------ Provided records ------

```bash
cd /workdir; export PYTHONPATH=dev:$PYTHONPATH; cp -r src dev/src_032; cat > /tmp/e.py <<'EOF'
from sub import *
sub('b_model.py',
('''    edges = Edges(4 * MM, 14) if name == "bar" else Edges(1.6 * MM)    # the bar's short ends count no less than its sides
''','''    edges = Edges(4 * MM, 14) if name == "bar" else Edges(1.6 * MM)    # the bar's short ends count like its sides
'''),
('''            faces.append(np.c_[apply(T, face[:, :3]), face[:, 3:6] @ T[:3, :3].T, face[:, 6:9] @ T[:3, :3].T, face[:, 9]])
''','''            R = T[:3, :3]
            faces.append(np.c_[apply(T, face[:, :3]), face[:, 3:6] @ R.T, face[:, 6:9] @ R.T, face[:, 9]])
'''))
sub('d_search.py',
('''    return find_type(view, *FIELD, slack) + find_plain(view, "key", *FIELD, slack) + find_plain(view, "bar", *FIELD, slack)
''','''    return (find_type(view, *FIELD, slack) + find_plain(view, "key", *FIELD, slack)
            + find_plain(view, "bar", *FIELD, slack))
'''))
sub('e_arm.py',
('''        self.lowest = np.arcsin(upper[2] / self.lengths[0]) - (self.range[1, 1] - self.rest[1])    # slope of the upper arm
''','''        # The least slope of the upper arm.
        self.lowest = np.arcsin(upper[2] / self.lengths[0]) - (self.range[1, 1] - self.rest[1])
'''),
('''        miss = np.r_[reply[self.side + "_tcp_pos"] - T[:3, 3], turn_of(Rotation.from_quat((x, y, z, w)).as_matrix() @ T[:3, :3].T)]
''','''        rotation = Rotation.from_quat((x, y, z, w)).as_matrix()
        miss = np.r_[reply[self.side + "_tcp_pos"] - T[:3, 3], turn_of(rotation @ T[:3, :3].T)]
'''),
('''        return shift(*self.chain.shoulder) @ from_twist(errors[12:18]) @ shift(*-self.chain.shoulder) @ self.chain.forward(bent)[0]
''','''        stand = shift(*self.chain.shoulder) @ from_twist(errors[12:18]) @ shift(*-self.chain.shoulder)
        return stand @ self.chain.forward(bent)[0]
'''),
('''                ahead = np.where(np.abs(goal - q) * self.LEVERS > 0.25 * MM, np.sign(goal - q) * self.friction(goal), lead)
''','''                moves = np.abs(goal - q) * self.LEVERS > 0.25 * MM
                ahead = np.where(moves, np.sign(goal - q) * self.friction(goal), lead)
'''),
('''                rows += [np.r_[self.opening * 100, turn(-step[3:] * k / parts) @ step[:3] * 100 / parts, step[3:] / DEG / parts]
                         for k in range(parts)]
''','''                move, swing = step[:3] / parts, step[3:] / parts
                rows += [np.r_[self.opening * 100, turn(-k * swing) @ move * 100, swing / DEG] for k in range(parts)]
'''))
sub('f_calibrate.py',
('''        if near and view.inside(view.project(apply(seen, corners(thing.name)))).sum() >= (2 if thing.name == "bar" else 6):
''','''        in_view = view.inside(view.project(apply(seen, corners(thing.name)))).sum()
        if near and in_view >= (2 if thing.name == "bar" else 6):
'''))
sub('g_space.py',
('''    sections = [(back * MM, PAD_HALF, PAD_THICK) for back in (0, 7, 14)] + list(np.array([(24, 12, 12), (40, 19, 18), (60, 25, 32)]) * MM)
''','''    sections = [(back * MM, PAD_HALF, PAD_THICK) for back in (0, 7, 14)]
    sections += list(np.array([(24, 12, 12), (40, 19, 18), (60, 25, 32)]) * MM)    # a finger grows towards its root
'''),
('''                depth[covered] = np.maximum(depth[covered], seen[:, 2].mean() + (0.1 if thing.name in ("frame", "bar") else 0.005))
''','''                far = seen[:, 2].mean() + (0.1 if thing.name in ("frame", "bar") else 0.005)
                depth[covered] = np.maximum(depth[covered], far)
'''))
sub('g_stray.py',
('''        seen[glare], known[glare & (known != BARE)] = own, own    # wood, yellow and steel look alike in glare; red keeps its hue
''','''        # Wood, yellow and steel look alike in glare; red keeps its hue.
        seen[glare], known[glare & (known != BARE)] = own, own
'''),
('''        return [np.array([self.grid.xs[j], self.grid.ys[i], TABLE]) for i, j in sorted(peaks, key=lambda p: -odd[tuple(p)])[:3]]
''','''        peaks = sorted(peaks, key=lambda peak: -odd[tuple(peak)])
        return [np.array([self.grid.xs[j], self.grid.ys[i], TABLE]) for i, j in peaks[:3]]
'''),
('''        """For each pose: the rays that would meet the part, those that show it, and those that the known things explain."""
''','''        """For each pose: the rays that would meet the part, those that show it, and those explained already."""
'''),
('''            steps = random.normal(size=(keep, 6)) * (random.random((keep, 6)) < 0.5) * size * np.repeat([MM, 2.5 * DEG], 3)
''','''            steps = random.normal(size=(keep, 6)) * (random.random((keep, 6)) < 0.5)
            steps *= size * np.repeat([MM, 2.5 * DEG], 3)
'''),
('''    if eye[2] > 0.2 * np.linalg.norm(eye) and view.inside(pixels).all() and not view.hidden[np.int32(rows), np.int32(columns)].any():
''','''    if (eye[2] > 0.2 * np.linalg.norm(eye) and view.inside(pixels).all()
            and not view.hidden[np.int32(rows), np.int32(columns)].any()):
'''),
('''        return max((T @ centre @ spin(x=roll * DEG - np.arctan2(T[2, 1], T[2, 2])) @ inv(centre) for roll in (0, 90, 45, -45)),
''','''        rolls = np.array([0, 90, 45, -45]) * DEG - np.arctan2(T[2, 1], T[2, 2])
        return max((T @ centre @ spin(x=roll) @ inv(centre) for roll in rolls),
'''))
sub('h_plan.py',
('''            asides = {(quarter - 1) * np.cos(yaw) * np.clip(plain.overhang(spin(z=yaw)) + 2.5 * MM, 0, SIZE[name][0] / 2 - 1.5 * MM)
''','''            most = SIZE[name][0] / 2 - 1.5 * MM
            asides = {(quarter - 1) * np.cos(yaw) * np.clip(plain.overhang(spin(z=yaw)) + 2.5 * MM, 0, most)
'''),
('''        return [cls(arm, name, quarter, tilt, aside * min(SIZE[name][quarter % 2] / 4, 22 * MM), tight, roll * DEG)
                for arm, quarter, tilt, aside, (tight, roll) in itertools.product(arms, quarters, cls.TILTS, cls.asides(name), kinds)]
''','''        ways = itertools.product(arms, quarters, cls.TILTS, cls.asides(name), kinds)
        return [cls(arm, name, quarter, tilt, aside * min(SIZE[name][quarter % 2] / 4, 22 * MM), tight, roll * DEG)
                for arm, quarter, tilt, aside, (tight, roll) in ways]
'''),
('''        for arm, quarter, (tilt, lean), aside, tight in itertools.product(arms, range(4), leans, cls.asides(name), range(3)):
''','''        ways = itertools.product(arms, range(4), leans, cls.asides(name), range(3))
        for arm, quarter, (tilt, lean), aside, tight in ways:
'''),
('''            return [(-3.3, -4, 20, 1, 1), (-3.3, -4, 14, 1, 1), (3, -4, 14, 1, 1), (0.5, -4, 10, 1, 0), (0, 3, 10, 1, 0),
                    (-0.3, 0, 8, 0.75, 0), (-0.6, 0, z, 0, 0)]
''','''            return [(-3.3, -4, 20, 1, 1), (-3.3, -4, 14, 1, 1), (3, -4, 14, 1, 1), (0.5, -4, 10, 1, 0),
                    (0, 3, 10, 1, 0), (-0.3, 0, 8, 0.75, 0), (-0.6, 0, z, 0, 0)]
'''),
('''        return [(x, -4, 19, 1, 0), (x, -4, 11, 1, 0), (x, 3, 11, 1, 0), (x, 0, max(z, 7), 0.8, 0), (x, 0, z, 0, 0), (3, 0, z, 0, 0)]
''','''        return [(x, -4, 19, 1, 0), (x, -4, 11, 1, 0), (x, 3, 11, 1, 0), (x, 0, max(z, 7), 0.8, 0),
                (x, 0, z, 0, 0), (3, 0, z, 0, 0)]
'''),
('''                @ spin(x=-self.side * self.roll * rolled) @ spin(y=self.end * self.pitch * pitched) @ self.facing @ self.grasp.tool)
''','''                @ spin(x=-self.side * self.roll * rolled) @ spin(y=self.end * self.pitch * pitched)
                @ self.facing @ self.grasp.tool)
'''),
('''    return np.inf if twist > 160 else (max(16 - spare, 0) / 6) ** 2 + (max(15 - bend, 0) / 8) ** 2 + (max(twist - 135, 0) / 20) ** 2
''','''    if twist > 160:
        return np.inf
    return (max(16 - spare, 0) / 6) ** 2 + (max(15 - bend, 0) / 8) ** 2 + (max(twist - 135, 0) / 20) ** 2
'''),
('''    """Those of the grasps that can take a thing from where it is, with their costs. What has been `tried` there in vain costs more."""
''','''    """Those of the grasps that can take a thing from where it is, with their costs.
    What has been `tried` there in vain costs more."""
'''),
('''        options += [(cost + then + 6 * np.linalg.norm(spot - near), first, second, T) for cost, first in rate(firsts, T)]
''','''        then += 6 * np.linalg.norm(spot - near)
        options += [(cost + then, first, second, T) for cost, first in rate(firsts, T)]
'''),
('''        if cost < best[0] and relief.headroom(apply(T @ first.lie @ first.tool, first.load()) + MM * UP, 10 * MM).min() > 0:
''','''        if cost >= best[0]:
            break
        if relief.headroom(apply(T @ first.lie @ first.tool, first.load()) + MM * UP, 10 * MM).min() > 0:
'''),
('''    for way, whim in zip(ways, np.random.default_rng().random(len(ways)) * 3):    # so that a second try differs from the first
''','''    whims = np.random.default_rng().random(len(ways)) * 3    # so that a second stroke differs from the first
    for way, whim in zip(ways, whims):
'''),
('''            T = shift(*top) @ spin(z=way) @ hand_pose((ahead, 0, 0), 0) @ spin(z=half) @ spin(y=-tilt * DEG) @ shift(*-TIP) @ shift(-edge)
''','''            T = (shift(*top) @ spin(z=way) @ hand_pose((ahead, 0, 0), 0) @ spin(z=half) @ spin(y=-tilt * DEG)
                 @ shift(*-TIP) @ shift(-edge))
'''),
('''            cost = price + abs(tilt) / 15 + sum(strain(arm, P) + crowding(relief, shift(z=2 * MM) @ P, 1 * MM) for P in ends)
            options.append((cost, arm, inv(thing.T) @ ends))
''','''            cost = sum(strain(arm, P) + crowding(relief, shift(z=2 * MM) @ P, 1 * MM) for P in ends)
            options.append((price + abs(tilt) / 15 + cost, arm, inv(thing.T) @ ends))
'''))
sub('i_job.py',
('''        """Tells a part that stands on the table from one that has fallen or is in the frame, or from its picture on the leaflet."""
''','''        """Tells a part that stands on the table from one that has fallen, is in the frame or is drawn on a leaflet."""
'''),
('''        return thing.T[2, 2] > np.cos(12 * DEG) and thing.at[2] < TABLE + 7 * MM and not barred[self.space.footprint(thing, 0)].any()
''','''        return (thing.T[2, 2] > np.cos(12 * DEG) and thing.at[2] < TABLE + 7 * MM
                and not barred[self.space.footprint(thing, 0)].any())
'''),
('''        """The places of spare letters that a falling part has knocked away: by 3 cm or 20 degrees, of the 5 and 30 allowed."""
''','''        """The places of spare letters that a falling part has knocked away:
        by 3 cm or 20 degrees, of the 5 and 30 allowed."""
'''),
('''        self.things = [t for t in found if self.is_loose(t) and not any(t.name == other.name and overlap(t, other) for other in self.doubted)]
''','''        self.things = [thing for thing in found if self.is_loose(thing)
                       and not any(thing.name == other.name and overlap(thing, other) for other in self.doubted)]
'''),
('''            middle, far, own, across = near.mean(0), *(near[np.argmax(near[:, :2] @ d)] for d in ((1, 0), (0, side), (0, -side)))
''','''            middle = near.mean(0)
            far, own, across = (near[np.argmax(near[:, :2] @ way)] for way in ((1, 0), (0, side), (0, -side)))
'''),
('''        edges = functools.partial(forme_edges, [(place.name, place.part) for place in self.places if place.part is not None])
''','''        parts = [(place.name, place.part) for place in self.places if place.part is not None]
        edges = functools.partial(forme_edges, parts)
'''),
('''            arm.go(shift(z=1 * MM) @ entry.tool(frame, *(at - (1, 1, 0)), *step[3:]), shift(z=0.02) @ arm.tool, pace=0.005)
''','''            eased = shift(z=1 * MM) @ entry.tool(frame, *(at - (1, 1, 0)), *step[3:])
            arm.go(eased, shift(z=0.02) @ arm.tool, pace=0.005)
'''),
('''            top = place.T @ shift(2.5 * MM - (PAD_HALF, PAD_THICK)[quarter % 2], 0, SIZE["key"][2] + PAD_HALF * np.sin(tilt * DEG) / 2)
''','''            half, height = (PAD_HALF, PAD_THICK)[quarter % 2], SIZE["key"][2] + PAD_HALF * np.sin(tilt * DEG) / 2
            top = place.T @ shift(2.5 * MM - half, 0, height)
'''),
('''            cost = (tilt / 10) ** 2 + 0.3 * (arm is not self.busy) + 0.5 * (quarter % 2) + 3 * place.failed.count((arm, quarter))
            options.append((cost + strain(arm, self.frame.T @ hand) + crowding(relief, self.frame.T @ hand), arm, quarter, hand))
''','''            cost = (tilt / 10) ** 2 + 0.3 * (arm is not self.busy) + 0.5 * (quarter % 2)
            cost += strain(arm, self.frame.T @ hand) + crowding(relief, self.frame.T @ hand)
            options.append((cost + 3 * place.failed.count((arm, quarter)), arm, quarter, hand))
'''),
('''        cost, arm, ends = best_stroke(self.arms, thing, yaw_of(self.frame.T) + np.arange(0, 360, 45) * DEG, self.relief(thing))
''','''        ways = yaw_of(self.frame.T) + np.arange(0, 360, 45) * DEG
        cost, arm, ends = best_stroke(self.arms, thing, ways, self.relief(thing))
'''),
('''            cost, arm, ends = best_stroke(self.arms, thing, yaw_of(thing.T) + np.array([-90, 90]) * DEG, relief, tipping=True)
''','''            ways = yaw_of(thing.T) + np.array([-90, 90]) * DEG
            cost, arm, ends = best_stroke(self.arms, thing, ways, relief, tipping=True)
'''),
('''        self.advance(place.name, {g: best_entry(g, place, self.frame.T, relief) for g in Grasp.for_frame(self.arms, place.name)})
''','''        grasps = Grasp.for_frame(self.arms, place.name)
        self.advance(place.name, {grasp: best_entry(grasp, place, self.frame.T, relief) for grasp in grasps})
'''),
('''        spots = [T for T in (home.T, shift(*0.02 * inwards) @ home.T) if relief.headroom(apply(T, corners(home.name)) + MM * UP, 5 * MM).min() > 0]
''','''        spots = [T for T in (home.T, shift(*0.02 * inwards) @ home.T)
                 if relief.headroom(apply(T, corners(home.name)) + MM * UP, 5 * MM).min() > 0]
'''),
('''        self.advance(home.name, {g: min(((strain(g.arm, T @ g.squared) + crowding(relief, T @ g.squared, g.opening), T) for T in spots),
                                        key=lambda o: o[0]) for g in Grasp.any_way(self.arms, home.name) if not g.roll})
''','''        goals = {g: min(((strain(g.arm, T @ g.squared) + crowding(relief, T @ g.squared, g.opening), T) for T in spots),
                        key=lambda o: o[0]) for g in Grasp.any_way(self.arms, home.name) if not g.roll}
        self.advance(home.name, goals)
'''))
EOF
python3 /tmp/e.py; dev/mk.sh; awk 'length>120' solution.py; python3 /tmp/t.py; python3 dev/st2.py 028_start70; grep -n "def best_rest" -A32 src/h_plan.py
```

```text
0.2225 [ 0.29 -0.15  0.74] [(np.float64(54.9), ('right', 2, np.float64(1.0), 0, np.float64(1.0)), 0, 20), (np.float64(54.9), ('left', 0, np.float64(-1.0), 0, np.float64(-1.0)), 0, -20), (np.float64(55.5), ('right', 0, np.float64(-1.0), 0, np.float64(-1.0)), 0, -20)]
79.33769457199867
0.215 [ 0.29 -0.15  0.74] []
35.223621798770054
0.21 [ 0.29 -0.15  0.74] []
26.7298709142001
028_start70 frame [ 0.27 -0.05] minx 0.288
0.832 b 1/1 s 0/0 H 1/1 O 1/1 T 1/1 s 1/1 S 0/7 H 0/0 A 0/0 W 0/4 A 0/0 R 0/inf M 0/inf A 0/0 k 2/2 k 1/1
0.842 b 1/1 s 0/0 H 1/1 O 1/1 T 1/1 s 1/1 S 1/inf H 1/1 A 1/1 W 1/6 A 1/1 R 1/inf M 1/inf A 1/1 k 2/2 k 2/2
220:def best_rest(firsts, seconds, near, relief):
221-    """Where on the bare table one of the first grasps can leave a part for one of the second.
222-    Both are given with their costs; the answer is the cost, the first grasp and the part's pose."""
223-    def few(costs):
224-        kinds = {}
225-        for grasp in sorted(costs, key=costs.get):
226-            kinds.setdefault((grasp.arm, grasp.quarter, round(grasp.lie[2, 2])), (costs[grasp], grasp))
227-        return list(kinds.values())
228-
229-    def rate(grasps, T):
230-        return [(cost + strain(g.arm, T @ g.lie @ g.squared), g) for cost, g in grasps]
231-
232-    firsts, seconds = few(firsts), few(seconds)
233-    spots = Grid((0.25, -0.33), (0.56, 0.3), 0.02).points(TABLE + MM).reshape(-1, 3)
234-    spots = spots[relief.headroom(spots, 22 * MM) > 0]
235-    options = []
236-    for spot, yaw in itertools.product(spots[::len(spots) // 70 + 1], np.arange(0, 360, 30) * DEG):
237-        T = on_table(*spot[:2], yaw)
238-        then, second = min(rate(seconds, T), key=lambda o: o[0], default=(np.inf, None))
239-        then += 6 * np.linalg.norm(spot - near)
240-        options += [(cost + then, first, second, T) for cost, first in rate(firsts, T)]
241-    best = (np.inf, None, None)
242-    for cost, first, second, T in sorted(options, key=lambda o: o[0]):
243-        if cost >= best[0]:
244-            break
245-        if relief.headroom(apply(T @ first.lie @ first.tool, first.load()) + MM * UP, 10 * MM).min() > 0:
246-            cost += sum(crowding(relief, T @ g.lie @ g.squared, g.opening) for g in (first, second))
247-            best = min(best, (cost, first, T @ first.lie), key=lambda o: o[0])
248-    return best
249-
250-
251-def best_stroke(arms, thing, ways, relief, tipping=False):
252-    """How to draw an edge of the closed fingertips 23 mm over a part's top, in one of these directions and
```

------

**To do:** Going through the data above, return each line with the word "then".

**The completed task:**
('''        options += [(cost + then + 6 * np.linalg.norm(spot - near), first, second, T) for cost, first in rate(firsts, T)]
''','''        then += 6 * np.linalg.norm(spot - near)
        options += [(cost + then, first, second, T) for cost, first in rate(firsts, T)]
238-        then, second = min(rate(seconds, T), key=lambda o: o[0], default=(np.inf, None))
239-        then += 6 * np.linalg.norm(spot - near)
240-        options += [(cost + then, first, second, T) for cost, first in rate(firsts, T)]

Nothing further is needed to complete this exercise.